Brower I, 93 F. Supp.2d at 1089; see also Brower II, 257 F.3d at 1066 (rejecting Secretary's "international concerns" and "policy" arguments because such issues can not override Congress' intent as reflected in the IDCPA). In April 2003, the Court noted that the Secretary had "wisely refrained . . . from expressly invoking trade policy concerns as grounds for affirming his final finding," but that Plaintiffs had nonetheless raised a serious question as to whether the Secretary's final finding was influenced by international trade policy considerations, thus compromising the integrity of the decision-making process.

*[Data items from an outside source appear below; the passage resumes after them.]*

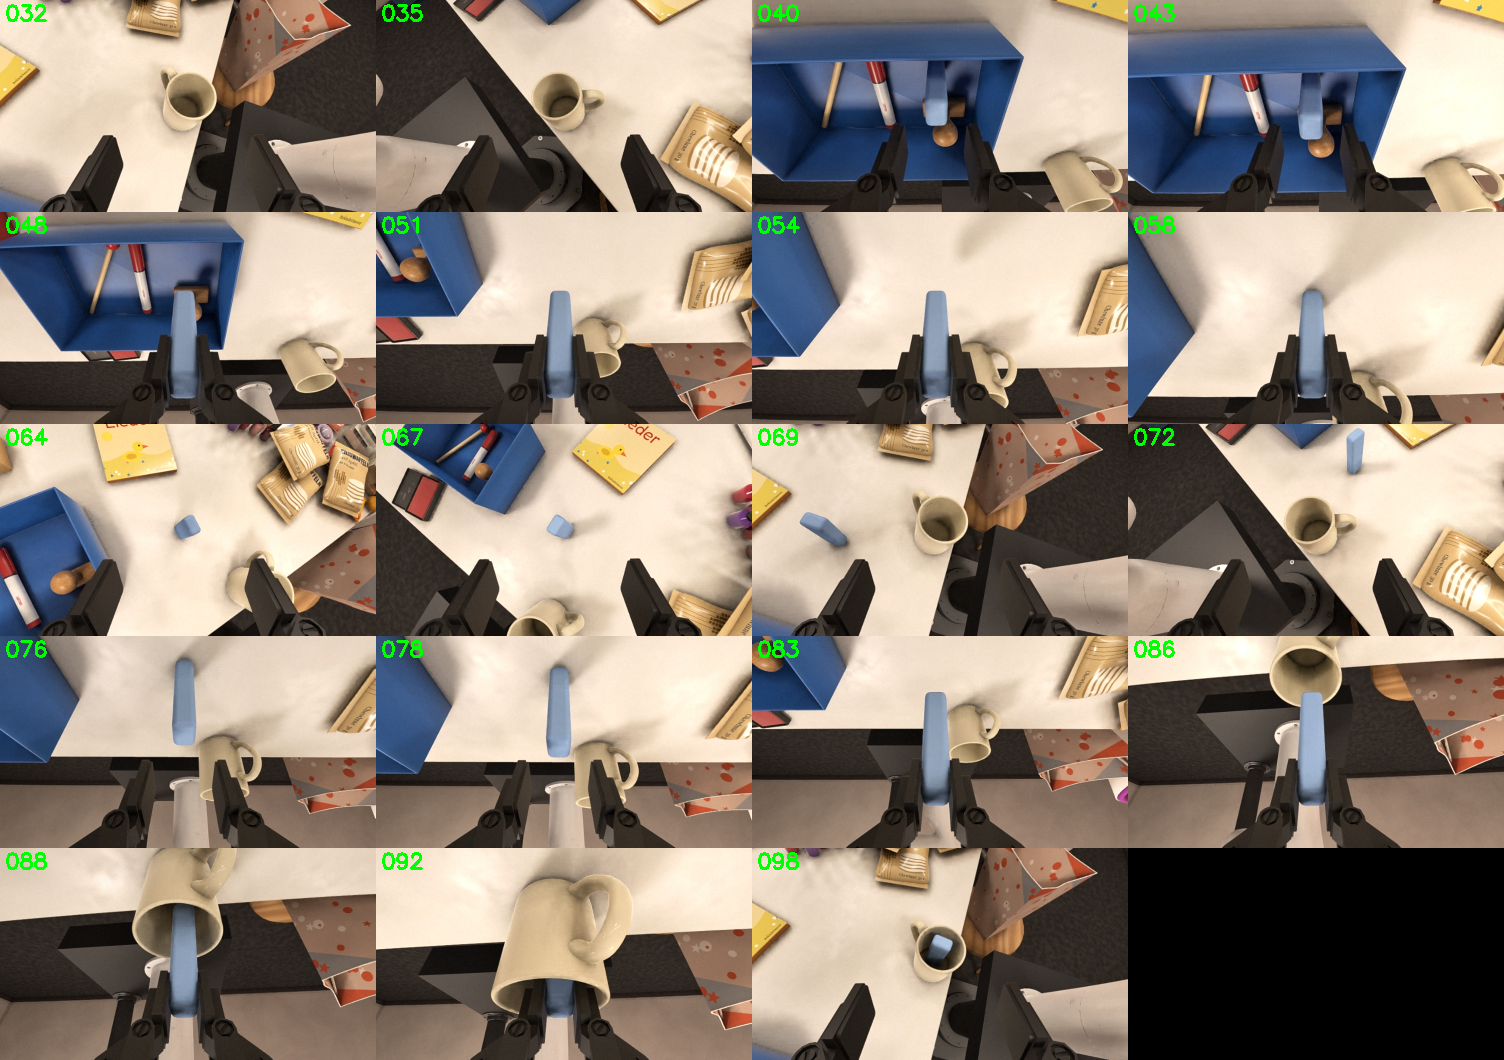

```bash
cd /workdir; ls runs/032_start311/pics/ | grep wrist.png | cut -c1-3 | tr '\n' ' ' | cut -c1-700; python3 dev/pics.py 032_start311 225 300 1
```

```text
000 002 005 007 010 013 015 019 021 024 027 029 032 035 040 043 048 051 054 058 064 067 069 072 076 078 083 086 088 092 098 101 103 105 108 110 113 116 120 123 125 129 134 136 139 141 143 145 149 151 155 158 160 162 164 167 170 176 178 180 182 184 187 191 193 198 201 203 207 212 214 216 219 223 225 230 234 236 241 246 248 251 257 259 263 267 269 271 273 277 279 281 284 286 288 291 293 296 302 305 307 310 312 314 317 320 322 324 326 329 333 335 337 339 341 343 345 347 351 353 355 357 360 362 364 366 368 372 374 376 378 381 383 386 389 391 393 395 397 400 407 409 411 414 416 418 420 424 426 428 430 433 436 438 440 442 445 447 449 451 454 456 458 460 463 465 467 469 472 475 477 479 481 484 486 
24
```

EII, 256 F. Supp.2d at 1069-71. On June 2, 2003, the Secretary filed the massive Administrative Record in this case which consists of thousands of pages. The Secretary, however, asserted that a number of documents in the record were protected by privilege. Plaintiffs subsequently challenged the assertions of privilege, as well as the completeness of the record. As a result of these discovery proceedings, the Secretary amended and supplemented the record at various points.*fn4 Thus, the administrative record was not fully completed until June 2004.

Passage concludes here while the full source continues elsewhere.